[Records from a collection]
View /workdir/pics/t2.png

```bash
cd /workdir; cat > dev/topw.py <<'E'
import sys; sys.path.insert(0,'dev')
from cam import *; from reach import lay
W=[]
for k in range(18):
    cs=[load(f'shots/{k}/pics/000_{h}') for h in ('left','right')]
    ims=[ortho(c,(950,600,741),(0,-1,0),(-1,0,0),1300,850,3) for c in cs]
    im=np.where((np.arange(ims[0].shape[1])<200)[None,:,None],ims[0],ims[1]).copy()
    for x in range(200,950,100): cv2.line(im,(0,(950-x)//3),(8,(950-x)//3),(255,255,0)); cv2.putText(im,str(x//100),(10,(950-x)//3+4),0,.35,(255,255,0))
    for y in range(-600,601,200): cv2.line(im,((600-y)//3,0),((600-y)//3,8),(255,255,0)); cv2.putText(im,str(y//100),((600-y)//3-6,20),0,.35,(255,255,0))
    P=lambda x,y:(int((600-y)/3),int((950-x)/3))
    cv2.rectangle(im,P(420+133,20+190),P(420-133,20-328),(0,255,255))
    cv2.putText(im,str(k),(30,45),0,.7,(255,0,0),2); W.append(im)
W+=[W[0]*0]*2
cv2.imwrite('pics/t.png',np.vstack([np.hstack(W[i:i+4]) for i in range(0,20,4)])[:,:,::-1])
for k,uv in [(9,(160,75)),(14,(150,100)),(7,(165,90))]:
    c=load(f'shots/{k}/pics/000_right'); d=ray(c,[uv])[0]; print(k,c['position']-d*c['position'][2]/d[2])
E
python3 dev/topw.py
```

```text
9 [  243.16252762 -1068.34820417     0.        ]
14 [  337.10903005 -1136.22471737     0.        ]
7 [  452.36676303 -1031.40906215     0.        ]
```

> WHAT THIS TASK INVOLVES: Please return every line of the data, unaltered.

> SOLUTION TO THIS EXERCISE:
View /workdir/pics/t2.png

```bash
cd /workdir; cat > dev/topw.py <<'E'
import sys; sys.path.insert(0,'dev')
from cam import *; from reach import lay
W=[]
for k in range(18):
    cs=[load(f'shots/{k}/pics/000_{h}') for h in ('left','right')]
    ims=[ortho(c,(950,600,741),(0,-1,0),(-1,0,0),1300,850,3) for c in cs]
    im=np.where((np.arange(ims[0].shape[1])<200)[None,:,None],ims[0],ims[1]).copy()
    for x in range(200,950,100): cv2.line(im,(0,(950-x)//3),(8,(950-x)//3),(255,255,0)); cv2.putText(im,str(x//100),(10,(950-x)//3+4),0,.35,(255,255,0))
    for y in range(-600,601,200): cv2.line(im,((600-y)//3,0),((600-y)//3,8),(255,255,0)); cv2.putText(im,str(y//100),((600-y)//3-6,20),0,.35,(255,255,0))
    P=lambda x,y:(int((600-y)/3),int((950-x)/3))
    cv2.rectangle(im,P(420+133,20+190),P(420-133,20-328),(0,255,255))
    cv2.putText(im,str(k),(30,45),0,.7,(255,0,0),2); W.append(im)
W+=[W[0]*0]*2
cv2.imwrite('pics/t.png',np.vstack([np.hstack(W[i:i+4]) for i in range(0,20,4)])[:,:,::-1])
for k,uv in [(9,(160,75)),(14,(150,100)),(7,(165,90))]:
    c=load(f'shots/{k}/pics/000_right'); d=ray(c,[uv])[0]; print(k,c['position']-d*c['position'][2]/d[2])
E
python3 dev/topw.py
```

```text
9 [  243.16252762 -1068.34820417     0.        ]
14 [  337.10903005 -1136.22471737     0.        ]
7 [  452.36676303 -1031.40906215     0.        ]
```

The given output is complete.